A comprehensive methodological approach has been developed for studying the structural, electrochemical, and transport characteristics of industrial solution purification processes using electrobaromembrane technology. The approach is structured as a multi-level hierarchical framework encompassing all stages of the research: from an analytical review and selection of objects to mathematical modeling, engineering calculations, and cost-effectiveness assessment. The methodology ensures a systematic approach to research, increasing the reliability and reproducibility of results. Model and real industrial solutions from three environmentally significant industries were identified as key objects of experimental research: mineral fertilizer production (ammonium and potassium salt solutions), biofuel production (water-ether mixtures), and electroplating (multicomponent solutions containing ions of heavy metals, ammonium, sulfates, and phosphates).

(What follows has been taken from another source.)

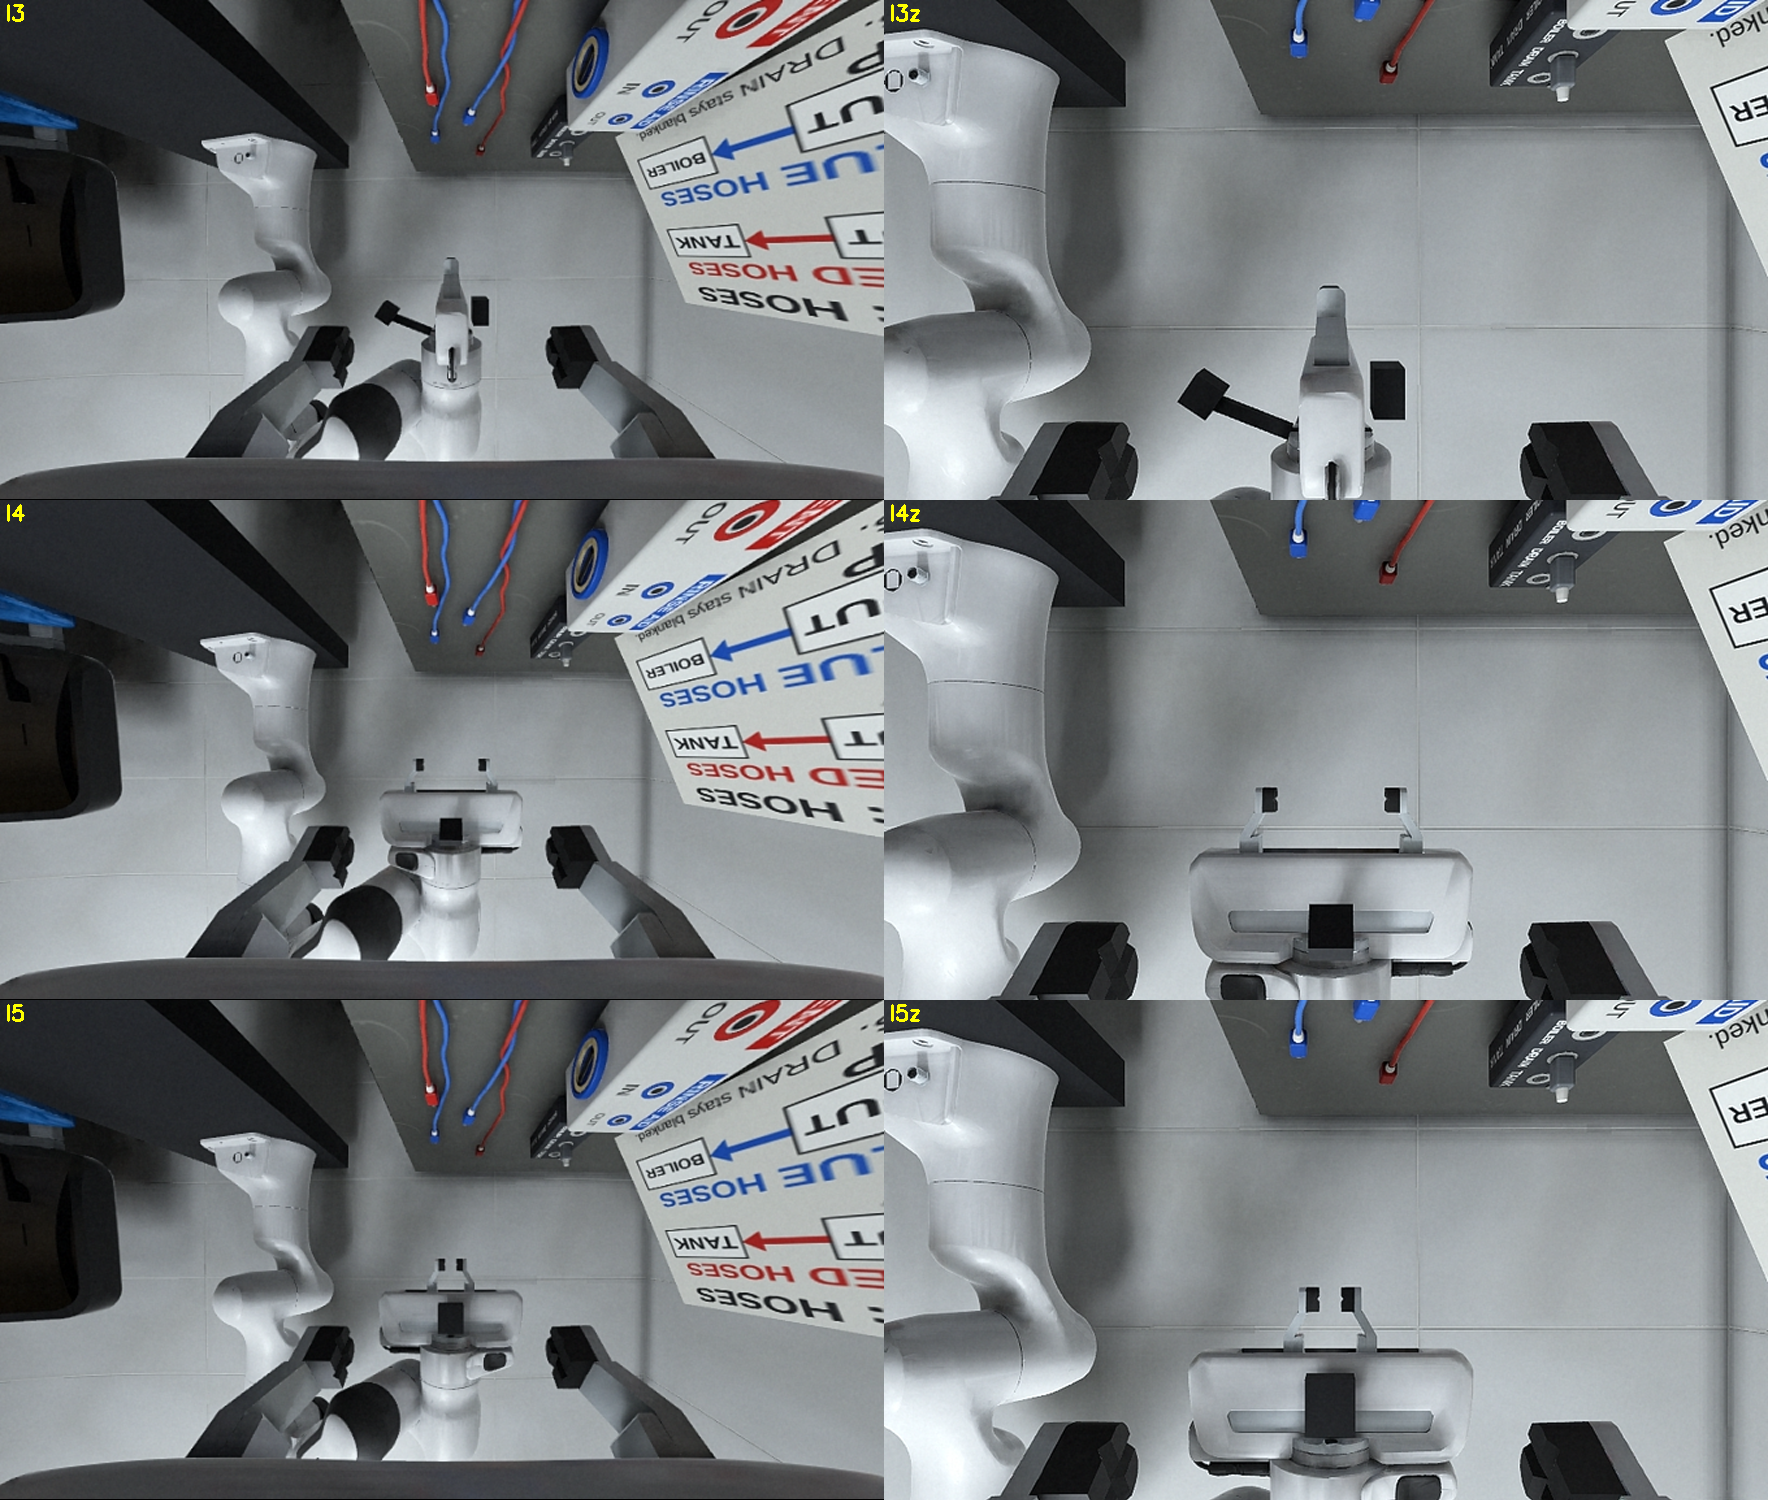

The research was conducted using a range of industrial porous polymer membranes (nano-, ultra-, and microfiltration) from domestic manufacturers. The paper presents and analyzes experimental graphical dependencies illustrating the effect of the process on membrane characteristics and separation efficiency. X-ray diffraction, thermogravimetry, and differential scanning calorimetry (DSC) were used to study structural changes in a microfiltration membrane after exposure to components of biofuel production washwater. Current-voltage characteristics, as well as the dependences of membrane system resistance and conductivity on voltage and transmembrane pressure, were obtained for the electron-nanofiltration of model mineral fertilizer solutions. Transport characteristics were studied during the purification of a real galvanic solution: the dependences of the ion retention coefficient (Zn²⁺, PO₄³⁻) and the specific membrane flux on electric current density were determined. The obtained data serve as the basis for mathematical modeling, optimization of operating modes, and engineering calculations for electromembrane devices. The developed methodological approach and the obtained results contribute to the development of scientific foundations for resource-saving and environmentally friendly technologies for industrial wastewater treatment, ensuring the return of valuable components to the production cycle.